Le citoyen ou les fondements de la politiques, Hobbes

Publié le par mapetitebibliotheque

 

La réputation de Hobbes, longtemps scandaleuse, commence de céder aujourd'hui à une réévaluation positive ; le fondateur de la philosophie politique moderne n'a pas développé une mystique de l'Etat soutenue par une idéologie explicite de la violence ; il faut reconnaître que l'on s'est mépris sur la conception hobbienne du pouvoir, en déchiffrant ses œuvres comme les pièces d'une science politique qui serait exclusivement une philosophie de la puissance politique. La lecture du Citoyen devrait nous en convaincre.
Sans avoir la facture définitive du Léviathan, le Citoyen (De Cive) publié à Paris en 1642, en contient toutes les prémisses et en annonce les thèses ; la même logique politique y est le creuset de l'extraordinaire mutation que Hobbes opère dans le champ de la philosophie politique et dans le domaine de l'univers juridique.
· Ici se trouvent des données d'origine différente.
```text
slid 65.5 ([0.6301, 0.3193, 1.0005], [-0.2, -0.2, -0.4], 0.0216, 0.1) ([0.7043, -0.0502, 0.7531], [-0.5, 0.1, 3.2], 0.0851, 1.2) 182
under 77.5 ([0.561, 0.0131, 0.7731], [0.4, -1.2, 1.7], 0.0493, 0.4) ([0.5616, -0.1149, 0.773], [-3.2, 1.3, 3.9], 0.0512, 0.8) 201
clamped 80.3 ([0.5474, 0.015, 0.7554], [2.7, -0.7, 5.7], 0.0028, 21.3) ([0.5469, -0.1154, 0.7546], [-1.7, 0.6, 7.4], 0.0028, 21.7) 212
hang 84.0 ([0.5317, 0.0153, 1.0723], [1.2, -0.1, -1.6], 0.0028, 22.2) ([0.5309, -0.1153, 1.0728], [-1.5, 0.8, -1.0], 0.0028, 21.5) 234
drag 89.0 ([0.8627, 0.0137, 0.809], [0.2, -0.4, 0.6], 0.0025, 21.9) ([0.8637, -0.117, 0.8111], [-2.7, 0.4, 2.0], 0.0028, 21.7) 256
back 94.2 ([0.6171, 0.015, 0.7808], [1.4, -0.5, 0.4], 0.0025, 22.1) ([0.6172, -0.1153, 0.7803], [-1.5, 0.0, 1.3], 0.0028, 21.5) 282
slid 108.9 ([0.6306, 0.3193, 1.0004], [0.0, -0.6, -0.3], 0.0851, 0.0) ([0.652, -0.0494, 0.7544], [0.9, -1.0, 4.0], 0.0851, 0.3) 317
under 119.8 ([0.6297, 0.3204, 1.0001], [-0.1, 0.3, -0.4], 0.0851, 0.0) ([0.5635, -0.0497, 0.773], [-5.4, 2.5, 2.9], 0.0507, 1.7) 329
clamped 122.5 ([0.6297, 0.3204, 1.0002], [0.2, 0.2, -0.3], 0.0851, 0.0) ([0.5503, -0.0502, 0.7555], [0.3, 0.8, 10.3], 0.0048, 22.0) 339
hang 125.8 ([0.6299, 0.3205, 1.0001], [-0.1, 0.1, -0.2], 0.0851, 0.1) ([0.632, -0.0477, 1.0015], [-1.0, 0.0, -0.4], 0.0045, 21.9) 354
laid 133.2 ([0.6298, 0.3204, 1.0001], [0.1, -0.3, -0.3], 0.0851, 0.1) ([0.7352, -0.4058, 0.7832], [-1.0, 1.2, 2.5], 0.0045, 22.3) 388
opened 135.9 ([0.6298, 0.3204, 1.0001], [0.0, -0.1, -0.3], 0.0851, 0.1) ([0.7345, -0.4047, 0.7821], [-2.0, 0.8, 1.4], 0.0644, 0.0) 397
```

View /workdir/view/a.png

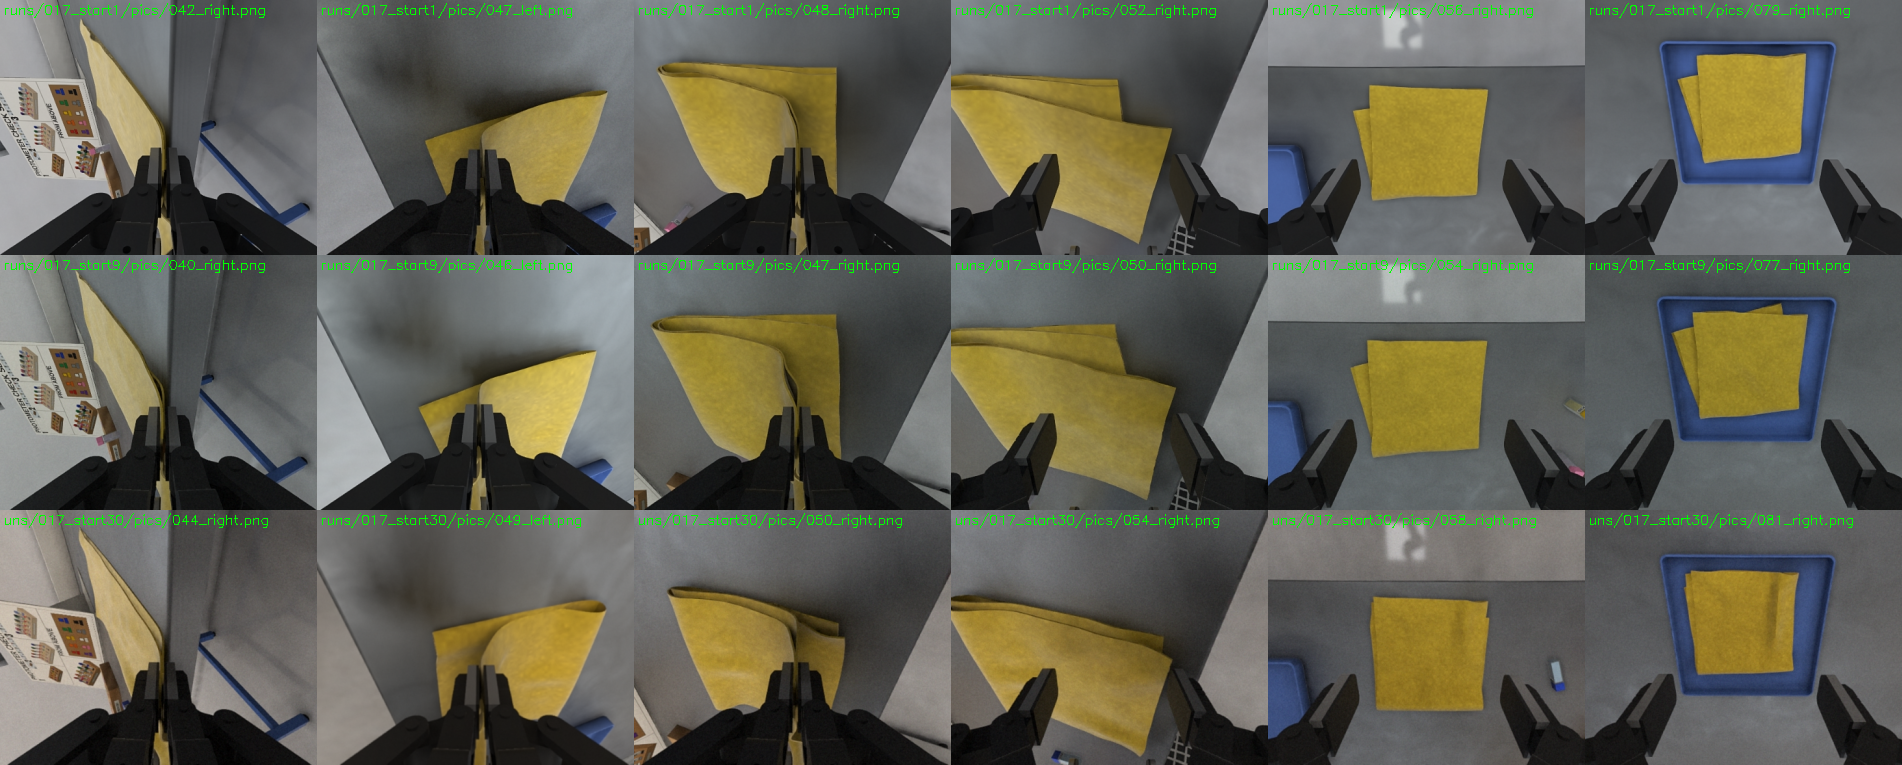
A la référence cosmologique et théologique du droit naturel classique, Hobbes substitue une référence anthropologique.
Mais si l'homme est un loup pour l'homme en l'état de nature, il peut accéder au domaine du juste non pas contre l'empire de l'Etat mais grâce à lui. Outre le texte du Citoyen, ce volume comprend l'article Hobbes dans le Dictionnaire de Bayle et l'article Hobbisme, que Diderot rédigea pour l'Encyclopédie, tous en français moderne. L'ensemble est préfacé et commenté par Simone Goyard-Fabre.